Mitigating membrane wetting in the treatment of unconventional oil and gas wastewater by membrane distillation: A comparison of pretreatment with omniphobic membrane

The treatment of unconventional oil and gas (UOG) wastewater by membrane distillation (MD) is a promising alternative to disposal via deep-well injection for UOG wastewater management. However, MD has been constrained by membrane pore wetting, which could be induced by surfactants that are commonly used in hydraulic fracturing fluids. Herein, we investigated and compared two strategies, namely pretreatment via coagulation-adsorption and the use of omniphobic membranes, for wetting mitigation in MD treatment of UOG wastewater from the Denver-Julesburg Basin, Colorado.

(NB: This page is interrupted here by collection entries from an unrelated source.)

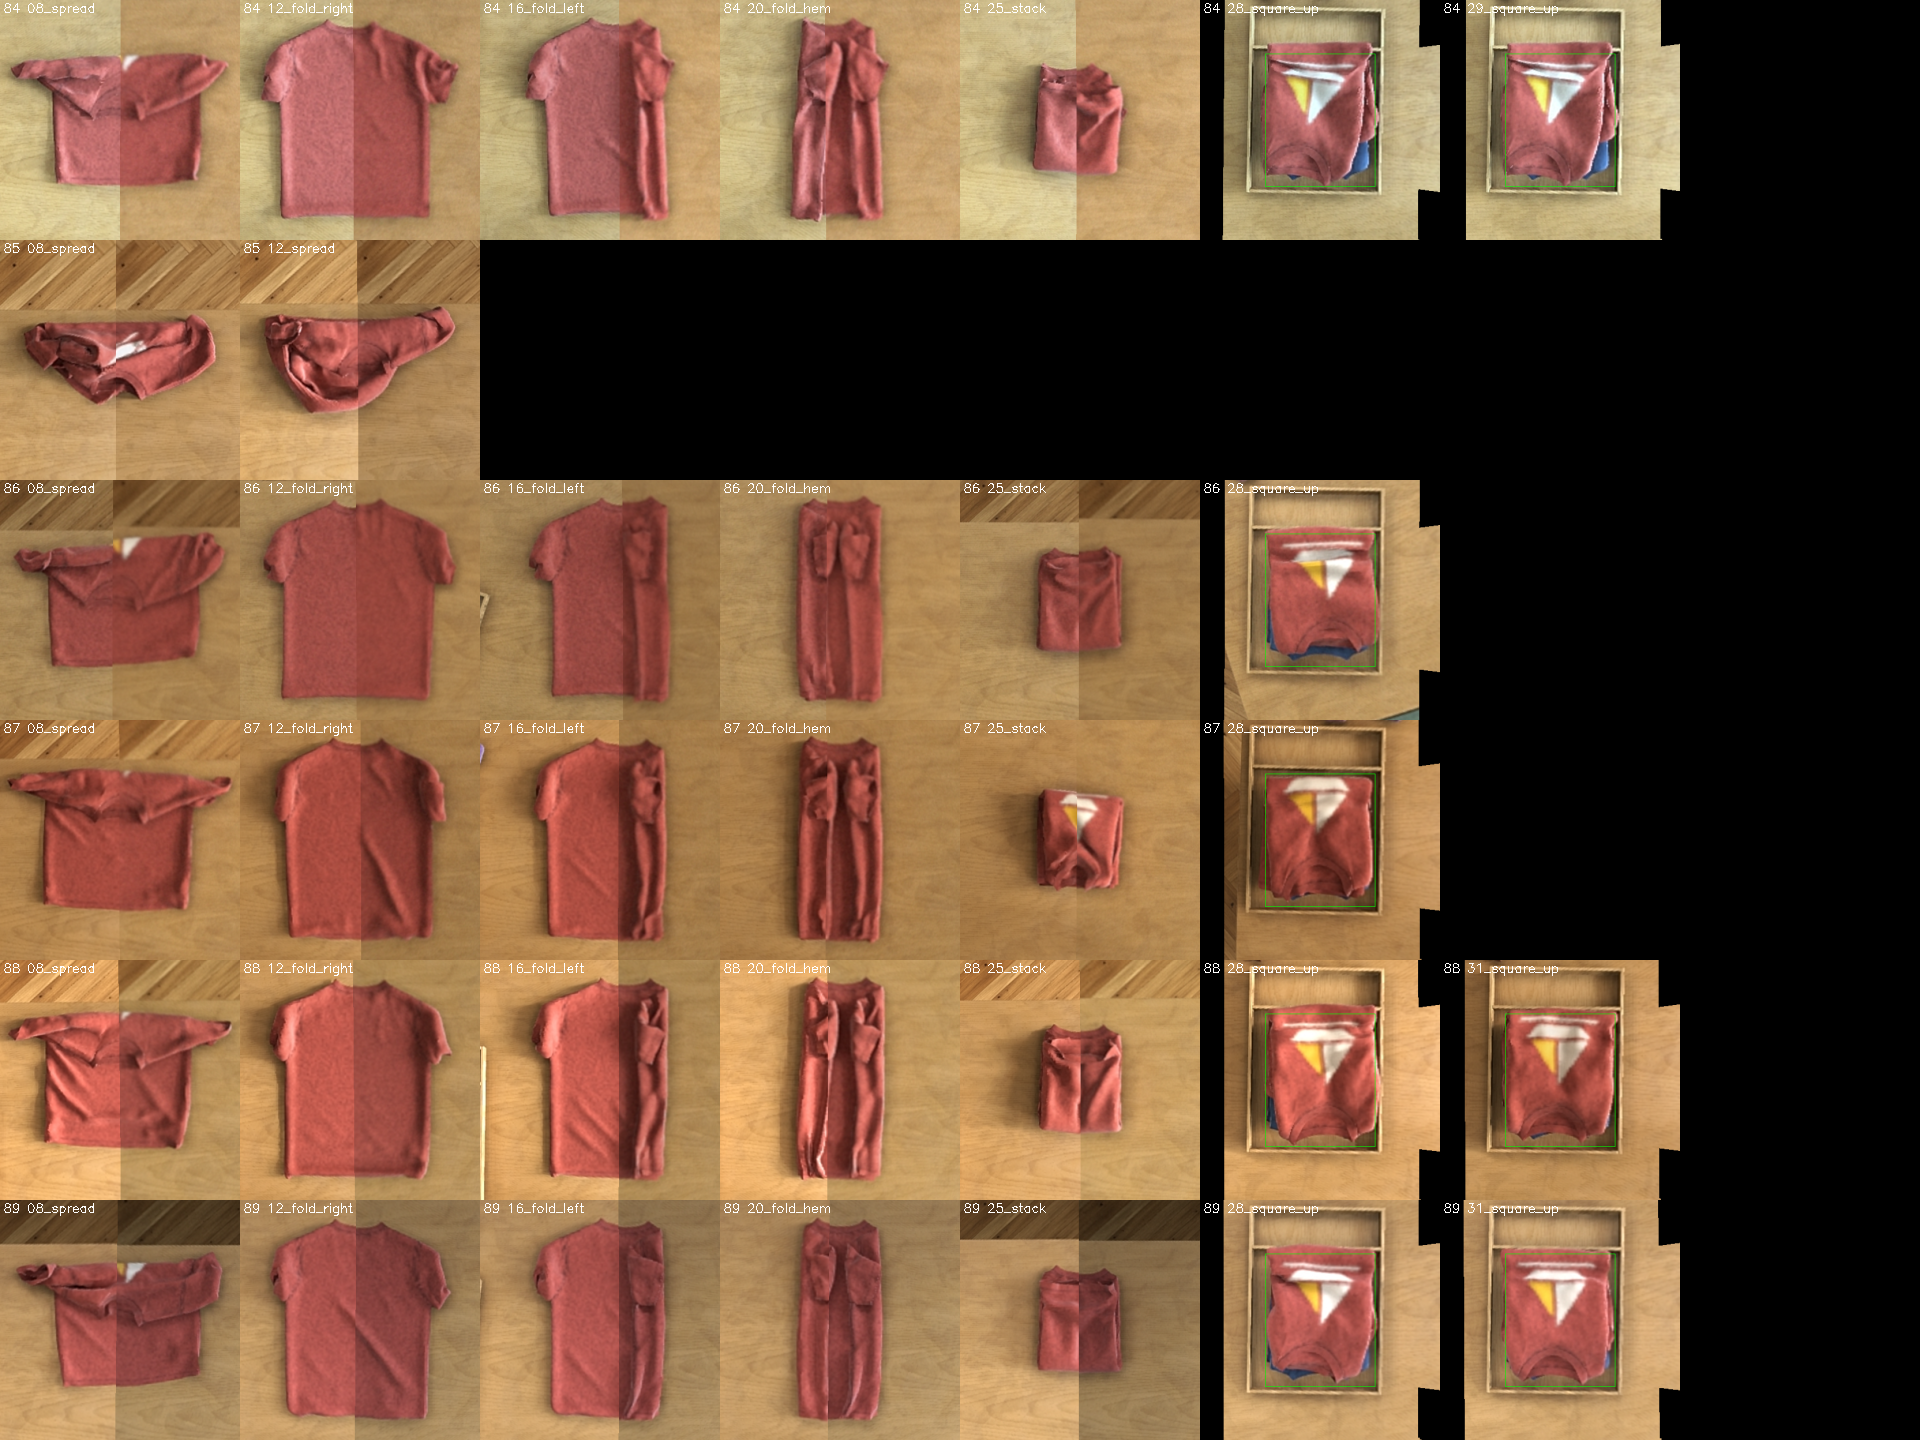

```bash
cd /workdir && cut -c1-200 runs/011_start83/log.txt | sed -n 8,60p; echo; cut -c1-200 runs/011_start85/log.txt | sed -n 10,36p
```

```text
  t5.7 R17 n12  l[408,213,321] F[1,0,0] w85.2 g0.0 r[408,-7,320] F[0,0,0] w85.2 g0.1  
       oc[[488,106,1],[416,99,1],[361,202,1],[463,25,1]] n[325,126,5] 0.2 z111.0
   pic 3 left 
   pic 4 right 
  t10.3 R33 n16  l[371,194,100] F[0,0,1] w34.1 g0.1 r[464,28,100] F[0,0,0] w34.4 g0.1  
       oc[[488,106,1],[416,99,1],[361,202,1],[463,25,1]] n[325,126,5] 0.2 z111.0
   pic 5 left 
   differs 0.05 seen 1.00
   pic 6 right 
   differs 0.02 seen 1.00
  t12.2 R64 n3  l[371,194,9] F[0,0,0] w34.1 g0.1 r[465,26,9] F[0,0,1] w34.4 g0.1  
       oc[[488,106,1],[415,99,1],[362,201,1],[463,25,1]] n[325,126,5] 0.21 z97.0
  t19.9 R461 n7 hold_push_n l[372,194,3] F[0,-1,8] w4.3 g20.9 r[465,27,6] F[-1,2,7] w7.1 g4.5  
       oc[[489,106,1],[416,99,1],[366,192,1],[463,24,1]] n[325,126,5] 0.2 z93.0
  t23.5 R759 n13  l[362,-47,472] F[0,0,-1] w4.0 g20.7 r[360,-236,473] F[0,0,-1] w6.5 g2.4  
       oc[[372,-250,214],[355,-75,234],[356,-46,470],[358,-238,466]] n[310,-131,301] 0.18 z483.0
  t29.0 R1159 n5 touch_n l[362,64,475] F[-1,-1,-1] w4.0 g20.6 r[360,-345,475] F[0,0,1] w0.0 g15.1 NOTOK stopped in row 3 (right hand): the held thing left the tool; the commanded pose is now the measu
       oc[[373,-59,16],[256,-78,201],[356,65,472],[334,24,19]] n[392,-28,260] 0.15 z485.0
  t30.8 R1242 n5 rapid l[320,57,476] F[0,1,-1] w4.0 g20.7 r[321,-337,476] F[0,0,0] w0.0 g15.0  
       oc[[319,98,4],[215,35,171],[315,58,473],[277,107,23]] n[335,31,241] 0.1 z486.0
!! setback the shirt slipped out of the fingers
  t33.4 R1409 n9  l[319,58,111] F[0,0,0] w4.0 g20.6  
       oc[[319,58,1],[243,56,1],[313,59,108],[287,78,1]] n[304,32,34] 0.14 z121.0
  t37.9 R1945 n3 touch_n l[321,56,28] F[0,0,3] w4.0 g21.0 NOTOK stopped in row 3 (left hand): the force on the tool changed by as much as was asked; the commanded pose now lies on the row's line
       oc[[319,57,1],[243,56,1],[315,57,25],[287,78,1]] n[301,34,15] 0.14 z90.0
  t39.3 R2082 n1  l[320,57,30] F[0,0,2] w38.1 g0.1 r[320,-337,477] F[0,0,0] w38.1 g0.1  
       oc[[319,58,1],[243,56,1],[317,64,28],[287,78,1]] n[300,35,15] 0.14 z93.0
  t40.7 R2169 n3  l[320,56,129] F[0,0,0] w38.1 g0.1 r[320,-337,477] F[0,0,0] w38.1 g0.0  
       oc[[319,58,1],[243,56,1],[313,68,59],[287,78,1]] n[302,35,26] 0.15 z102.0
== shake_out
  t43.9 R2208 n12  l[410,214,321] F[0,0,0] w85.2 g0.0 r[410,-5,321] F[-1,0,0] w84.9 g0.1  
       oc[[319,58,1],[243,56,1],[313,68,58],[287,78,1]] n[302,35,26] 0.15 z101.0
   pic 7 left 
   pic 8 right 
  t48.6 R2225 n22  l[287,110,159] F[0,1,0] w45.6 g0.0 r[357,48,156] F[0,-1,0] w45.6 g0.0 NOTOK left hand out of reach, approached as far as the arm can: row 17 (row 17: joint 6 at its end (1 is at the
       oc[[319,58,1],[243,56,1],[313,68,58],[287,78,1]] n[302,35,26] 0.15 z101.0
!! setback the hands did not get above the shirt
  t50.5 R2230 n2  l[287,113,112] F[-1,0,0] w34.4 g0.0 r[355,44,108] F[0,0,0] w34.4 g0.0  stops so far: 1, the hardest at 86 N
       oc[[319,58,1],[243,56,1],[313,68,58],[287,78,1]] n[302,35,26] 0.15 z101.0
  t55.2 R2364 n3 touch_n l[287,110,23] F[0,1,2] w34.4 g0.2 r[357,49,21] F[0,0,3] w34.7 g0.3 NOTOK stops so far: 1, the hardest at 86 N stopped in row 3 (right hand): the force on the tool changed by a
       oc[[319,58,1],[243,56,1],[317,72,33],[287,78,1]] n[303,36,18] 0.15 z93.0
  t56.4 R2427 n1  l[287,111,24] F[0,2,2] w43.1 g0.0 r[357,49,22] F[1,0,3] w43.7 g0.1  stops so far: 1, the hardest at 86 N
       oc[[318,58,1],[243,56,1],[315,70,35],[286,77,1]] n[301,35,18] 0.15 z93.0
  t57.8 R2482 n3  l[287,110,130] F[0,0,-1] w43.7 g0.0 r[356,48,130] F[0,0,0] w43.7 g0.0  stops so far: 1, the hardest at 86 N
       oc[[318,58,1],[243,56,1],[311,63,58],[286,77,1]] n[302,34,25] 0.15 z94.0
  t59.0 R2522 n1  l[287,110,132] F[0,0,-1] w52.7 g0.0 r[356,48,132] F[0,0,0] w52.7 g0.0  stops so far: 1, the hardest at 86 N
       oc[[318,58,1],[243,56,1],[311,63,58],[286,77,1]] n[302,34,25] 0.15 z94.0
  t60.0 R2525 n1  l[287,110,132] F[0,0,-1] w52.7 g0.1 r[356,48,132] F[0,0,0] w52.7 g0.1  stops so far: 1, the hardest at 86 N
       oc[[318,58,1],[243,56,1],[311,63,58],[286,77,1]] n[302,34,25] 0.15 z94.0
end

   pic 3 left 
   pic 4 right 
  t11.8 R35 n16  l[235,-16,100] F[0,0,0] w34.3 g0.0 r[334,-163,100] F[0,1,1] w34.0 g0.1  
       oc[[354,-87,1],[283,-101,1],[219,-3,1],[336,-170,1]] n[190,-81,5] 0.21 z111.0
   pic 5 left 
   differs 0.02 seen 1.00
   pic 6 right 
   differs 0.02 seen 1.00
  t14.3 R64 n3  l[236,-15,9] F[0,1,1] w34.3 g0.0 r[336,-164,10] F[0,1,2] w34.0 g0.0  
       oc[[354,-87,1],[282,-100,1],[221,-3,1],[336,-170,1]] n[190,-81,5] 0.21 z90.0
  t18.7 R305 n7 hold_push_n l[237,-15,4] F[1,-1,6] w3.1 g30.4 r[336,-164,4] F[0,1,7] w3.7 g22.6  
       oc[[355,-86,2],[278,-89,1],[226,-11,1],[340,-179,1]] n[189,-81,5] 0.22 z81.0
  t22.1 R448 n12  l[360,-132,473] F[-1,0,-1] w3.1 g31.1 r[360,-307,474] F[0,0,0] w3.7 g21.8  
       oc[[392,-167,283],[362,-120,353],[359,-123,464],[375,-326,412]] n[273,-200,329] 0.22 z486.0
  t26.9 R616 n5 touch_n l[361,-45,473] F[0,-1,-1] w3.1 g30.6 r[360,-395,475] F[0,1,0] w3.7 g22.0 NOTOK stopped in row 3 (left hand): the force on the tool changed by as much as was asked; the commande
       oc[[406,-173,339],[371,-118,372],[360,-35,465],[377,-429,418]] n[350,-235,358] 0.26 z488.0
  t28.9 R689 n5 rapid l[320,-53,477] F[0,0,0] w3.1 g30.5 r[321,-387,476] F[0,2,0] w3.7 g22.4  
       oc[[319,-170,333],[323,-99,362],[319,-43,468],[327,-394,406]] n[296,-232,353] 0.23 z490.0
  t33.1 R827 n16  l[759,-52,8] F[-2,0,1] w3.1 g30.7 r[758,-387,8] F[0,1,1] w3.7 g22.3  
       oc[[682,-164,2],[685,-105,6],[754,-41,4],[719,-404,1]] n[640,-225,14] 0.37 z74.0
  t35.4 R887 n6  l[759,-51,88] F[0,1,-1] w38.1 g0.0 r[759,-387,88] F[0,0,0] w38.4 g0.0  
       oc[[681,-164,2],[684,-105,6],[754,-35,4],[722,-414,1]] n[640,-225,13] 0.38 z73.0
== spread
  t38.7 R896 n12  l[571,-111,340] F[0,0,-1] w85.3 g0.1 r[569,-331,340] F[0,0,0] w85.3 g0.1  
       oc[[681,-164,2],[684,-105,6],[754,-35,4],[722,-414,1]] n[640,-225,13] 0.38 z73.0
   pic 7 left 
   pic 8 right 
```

Both strategies were able to mitigate membrane wetting, but pretreatment exhibited better treatment efficiency than the use of omniphobic membranes that was subject to significant membrane fouling. Membrane characterization using scanning electron microscopy, energy dispersive X-ray spectroscopy, and attenuated total reflectance-Fourier transform infrared spectroscopy demonstrated the effective reduction of membrane fouling and scaling after pretreatment. Further, ultrahigh pressure liquid chromatography (UHPLC) coupled with quadrupole time-of-flight mass spectrometry (LC/QToF/MS) was performed to investigate the efficacy of pretreatment in removing surfactants. Pretreatment was found to be highly efficient at removing polyethylene glycol (PEG) and polypropylene glycol (PPG) surfactant classes, which were likely responsible for membrane wetting. Our findings suggest that pretreatment could have comparable or even better effectiveness than omniphobic membranes for improving MD treatment of UOG wastewater with high wetting potential. Comparative investigations on these two wetting mitigation strategies are valuable for rational selection of appropriate strategies to promote practical applications of MD to industrial wastewater treatment.